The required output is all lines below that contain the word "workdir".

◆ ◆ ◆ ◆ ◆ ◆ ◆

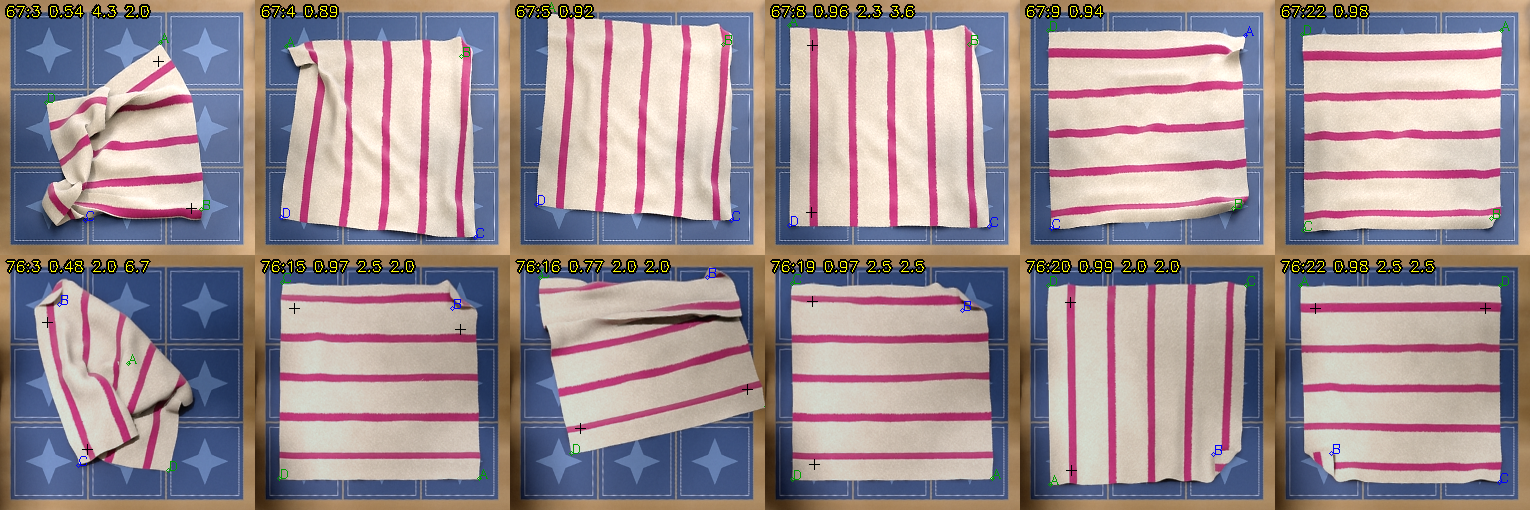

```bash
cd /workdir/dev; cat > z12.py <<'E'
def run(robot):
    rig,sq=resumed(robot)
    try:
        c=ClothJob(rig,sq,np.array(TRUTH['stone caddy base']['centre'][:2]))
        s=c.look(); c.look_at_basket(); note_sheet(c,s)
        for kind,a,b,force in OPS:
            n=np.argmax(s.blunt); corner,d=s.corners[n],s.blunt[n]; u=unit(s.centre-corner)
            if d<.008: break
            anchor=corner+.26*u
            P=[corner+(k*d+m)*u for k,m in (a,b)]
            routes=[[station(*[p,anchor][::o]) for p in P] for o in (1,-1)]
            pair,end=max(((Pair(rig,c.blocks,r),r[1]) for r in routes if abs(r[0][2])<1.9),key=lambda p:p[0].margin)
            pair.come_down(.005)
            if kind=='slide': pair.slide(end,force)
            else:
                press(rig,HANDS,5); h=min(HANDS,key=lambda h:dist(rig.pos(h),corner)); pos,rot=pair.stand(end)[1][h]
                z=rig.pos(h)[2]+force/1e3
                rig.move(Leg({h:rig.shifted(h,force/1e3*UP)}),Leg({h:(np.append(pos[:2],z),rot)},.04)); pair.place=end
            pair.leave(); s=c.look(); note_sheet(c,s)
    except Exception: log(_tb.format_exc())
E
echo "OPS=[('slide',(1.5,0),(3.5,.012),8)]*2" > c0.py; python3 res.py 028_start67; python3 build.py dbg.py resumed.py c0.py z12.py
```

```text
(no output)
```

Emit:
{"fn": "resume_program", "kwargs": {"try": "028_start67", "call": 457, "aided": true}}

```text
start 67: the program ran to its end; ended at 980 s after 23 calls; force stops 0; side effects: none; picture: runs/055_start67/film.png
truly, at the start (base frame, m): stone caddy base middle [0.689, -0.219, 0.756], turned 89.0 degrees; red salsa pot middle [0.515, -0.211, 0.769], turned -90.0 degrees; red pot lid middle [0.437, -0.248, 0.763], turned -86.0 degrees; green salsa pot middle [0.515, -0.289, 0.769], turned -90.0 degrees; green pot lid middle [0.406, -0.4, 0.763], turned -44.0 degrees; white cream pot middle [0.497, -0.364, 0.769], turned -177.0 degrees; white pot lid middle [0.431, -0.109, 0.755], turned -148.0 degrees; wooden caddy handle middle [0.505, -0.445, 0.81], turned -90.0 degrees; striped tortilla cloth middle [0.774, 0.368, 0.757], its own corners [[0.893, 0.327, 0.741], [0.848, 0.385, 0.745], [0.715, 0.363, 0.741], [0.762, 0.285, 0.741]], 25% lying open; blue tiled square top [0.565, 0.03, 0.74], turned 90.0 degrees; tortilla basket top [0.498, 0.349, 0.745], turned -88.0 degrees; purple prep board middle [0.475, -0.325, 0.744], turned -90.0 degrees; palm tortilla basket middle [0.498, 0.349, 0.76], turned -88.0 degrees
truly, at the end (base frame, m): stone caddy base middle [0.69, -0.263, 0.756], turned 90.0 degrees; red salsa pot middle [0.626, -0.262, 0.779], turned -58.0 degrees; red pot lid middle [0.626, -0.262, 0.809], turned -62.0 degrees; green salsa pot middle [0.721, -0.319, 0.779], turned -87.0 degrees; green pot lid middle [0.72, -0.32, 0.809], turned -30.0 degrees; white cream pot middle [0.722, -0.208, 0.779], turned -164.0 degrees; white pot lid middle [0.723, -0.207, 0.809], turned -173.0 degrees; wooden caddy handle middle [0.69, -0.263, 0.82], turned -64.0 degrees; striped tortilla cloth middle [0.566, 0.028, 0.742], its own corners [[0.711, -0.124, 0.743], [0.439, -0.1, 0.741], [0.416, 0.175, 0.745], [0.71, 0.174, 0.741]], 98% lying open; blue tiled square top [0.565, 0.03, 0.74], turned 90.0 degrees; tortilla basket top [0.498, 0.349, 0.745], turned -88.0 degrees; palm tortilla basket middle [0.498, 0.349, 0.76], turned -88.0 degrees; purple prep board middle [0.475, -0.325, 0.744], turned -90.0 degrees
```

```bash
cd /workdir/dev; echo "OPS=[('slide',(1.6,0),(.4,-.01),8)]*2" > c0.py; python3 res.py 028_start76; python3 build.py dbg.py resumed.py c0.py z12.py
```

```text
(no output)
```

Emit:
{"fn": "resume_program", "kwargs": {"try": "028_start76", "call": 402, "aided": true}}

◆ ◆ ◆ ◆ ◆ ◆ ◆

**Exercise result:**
cd /workdir/dev; cat > z12.py <<'E'
cd /workdir/dev; echo "OPS=[('slide',(1.6,0),(.4,-.01),8)]*2" > c0.py; python3 res.py 028_start76; python3 build.py dbg.py resumed.py c0.py z12.py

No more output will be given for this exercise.